その目的は、無事再会を果たした幼馴染と会食する為にある。
彼女とは一ヶ月近くも会っていなかった。
といっても……前回は前回でギデオン自身が暗殺事件の渦中にいた為、落ち着いては会話することもままならなかった。
シルクエッタが共和国への遠征に出て以来、もう一年以上経過している。
二人にとっては本当に久しぶりの事、お互い募る話も多くある。
「おっと……」
背負ったままのカバンがズレ落ちそうになり、彼は慌ててなおした。
旅行者が使うには、少々大き目で嵩張るが、この大きさが重要だった。
セントラルパークに向かうがてら、彼は園芸店へと立ち寄ることにした。
別段、園芸の趣味に目覚めたわけではない。
入用な物をいくつか揃えたかったからだ――――
「鉢植えと培養土、それにマジックソイル。これだけあれば、どうにかなるだろう」
「へぇ~、君って植物を育っているんだ!」
待ち合わせしたカフェテラスの前で購入した品を確認するギデオン。
すると、横脇からポニーテールの少女がひょっこりと顔を出してきた。
一瞬、誰か分からず目を見張る。
が、安らぐような匂いで彼女がシルクエッタだとすぐに判明した。
普段の法衣姿に見慣れてしまっていたギデオンにとって、数年ぶりに目にする幼馴染の私服は新鮮味があった。
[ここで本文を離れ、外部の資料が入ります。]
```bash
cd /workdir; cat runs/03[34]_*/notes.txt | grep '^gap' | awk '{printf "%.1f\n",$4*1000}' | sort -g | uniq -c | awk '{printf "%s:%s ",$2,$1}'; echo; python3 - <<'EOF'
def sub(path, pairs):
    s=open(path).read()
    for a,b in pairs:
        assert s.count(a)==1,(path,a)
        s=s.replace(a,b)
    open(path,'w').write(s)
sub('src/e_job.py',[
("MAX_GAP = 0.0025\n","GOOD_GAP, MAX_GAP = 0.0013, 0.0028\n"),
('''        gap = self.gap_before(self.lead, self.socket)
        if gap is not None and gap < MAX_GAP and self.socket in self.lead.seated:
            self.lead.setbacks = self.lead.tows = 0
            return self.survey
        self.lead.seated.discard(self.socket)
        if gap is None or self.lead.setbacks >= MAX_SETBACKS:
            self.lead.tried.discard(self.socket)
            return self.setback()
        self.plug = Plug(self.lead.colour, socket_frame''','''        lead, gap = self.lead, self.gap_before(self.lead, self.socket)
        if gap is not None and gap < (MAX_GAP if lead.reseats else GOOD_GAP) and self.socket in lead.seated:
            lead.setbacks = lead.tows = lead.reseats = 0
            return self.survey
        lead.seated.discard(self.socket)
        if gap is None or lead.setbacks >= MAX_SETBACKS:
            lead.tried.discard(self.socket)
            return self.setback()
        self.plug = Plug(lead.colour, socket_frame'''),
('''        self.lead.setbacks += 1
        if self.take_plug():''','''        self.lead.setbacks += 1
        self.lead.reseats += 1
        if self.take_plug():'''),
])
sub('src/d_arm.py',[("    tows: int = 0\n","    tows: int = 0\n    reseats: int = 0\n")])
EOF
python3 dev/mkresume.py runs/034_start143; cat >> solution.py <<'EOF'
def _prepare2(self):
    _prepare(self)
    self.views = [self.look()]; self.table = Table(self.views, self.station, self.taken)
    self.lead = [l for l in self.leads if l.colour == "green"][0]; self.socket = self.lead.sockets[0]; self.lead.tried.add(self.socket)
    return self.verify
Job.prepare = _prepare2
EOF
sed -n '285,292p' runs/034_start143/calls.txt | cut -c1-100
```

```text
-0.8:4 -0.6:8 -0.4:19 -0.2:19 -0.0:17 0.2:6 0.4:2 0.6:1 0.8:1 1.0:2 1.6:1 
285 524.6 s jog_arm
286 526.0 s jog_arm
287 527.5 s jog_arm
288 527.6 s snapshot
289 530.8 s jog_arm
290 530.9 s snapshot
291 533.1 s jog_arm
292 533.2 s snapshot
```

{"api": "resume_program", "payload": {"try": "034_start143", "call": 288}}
薄紫色のプリーツドレスとの色合いの対比が、シルクエッタの瑠璃色の瞳を一際、強調させている。
胸元にはささやかな銀のネックレスが、煌めいている。
いつもの魔除けのモノではない……しっかりとしたアクセサリーだ。
「どうしたの? ヘンかな……」シルクエッタが少し不安気に問いかける。
「僕にそれを訊くのかい?」とギデオンが返してみせると彼女はクスクスと笑っていた。
ギデオンはシルクエッタを――
シルクエッタはギデオンを――
深く理解し通じ合っていた。
言葉足らずでもお互いが何を抱え、何を望んでいるのか、ほんのわずかな挙動で見抜けてしまう。
嘘などは通じない、口にすれば一瞬で分かってしまう。
それでも、彼らは互いの嘘を赦し合っている。
例え、相手に察せられているとしても必ず理解してくれる事は分かっていた。
分かりすぎているが故に、甘え依存しまう自分たちが怖かった。
物事に永遠などない、いつかは瓦解する時が訪れる。
彼らは大人になりつつあった……。
だからこそ、その時が訪れるまでは一緒に寄り添いたいとギデオンは思っていた。
でも、シルクエッタは違った。
想いは一緒でも考えは異なる。
彼女は、ギデオンに対して幼馴染以上の特別な感情を抱いてしまっていた。
イケない事だと知っていても、何がイケないのか納得できなかった。
ただただ、彼に拒絶される事を恐怖してしまった。
恐れている内に、彼の傍にいるのが辛くなってしまった。
それが、シルクエッタの共和国遠征の理由だ。
この事だけは絶対に口にできない。
こんな話を知られれば、きっと彼は傷つき自分に幻滅する。
なぜなら、ギデオンは慈愛の精神に満ちたシルクエッタを敬い慕っている。
彼女は胸が痛くなるほど、自身の行いを後悔していた。
決して不純な想いを抱いたからではない。
彼と離れ離れになるのがこんなにの心苦しいと思わなかったからだ。
その事があったからだろう。
シルクエッタは信仰心は自身の願望により揺らぎ始めていた――――――
「シルクエッタ?」呆然としながらテーブルに座ったままの彼女にギデオンが呼び掛けた。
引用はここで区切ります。